STORIES FROM PAFA
Diversifying a Degree with the PAFA-Penn Program
Ellie Robley (BFA '17) was a high school junior when she took a personality test that paired her with the colleges that would be a good fit for her and the results led her to check out PAFA.
“I visited again and again, and then I came to a bunch of events,” said Robley, now an admissions counselor at the academy. “PAFA helped me so much to get my portfolio ready, even for the other schools I was applying to, but I already felt a part of PAFA.”
Robley’s parents were reluctant about their daughter enrolling in a fine-arts school but felt more at ease when they learned about the PAFA-Penn BFA program.
For more than 85 years, PAFA has coordinated a BFA degree program with the University of Pennsylvania, combining the academy’s fine arts studio training with an Ivy League liberal arts education at Penn. Artists have three years of studio training at PAFA and complete 12 classes at Penn.
Students spend their first year, the Foundation year, studying at PAFA and are then eligible to being taking classes at Penn.
“It gives you a little bit more balance if you do have interests outside of art. I was a fine artist yes, but I was also a writer,” Robley said. “While I could have nurtured my writing here at PAFA, there were more resources for a writer at Penn. And if you want to minor in something like biology that’s not something that PAFA can do for you but it’s something that Penn can do for you.”

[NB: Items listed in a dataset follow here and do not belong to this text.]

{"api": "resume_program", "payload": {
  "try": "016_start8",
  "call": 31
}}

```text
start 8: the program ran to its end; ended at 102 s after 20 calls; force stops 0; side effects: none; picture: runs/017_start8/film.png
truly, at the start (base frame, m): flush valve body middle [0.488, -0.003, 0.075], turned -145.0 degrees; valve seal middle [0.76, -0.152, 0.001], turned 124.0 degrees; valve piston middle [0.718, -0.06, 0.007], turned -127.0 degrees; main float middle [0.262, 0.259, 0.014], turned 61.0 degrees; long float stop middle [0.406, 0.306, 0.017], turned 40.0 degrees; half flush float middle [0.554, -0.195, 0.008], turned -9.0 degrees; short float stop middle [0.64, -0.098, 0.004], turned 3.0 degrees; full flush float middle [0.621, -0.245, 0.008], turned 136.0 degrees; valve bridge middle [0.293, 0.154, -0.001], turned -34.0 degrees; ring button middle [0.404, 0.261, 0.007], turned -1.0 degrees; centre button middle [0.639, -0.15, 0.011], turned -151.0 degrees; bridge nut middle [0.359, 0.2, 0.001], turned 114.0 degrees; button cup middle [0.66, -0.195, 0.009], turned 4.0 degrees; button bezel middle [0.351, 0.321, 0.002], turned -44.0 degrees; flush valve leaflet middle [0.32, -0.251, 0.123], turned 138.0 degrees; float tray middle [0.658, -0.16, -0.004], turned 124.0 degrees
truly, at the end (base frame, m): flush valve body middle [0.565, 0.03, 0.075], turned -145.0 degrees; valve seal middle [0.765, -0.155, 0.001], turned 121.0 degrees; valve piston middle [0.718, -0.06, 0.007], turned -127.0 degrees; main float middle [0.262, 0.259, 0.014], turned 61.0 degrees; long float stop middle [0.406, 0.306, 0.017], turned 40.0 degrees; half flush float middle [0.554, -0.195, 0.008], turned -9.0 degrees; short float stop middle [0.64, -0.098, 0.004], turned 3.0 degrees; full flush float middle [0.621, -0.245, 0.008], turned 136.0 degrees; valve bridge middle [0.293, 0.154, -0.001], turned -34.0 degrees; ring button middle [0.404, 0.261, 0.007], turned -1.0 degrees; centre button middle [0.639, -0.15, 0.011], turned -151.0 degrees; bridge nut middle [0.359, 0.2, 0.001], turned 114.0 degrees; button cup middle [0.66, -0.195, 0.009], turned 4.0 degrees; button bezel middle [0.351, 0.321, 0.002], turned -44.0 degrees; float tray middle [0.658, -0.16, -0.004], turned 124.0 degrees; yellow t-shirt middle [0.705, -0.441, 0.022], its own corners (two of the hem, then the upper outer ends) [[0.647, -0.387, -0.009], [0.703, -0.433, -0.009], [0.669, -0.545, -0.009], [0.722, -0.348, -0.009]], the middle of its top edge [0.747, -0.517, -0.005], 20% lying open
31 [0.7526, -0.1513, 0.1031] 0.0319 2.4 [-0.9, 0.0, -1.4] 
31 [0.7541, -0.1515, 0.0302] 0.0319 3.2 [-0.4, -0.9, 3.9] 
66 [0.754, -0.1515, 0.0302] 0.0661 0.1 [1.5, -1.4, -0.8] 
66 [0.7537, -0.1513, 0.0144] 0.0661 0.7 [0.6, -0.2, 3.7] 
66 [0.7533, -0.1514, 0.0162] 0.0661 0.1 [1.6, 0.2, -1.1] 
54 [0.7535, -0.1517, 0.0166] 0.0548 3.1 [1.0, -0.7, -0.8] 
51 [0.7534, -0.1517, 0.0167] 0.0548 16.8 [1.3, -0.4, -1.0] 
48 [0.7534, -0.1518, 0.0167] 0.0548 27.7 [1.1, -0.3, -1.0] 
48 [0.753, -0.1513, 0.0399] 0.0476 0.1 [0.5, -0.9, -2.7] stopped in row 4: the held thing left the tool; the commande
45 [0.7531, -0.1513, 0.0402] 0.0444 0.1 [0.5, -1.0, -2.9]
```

While Robley minored in creative writing, a popular minor for PAFA-Penn students is biology and students can then go on to become medical illustrators. Another PAFA-Penn alumna minored in child psychology and now works with the Peace Corps building schools around the world.
The program allows students the flexibility of taking courses at both schools and the usually five-year program can be structured in a variety of ways. Some students spend three years at PAFA and then take classes full-time at Penn for two years while others take time off from PAFA to complete their Penn requirements.
“I always tell people it's like you get to have this close knit community at PAFA and all of this support,” Robley said. “Then you can also be a small fish in a big pond over at Penn, so you can get a different college experience there.”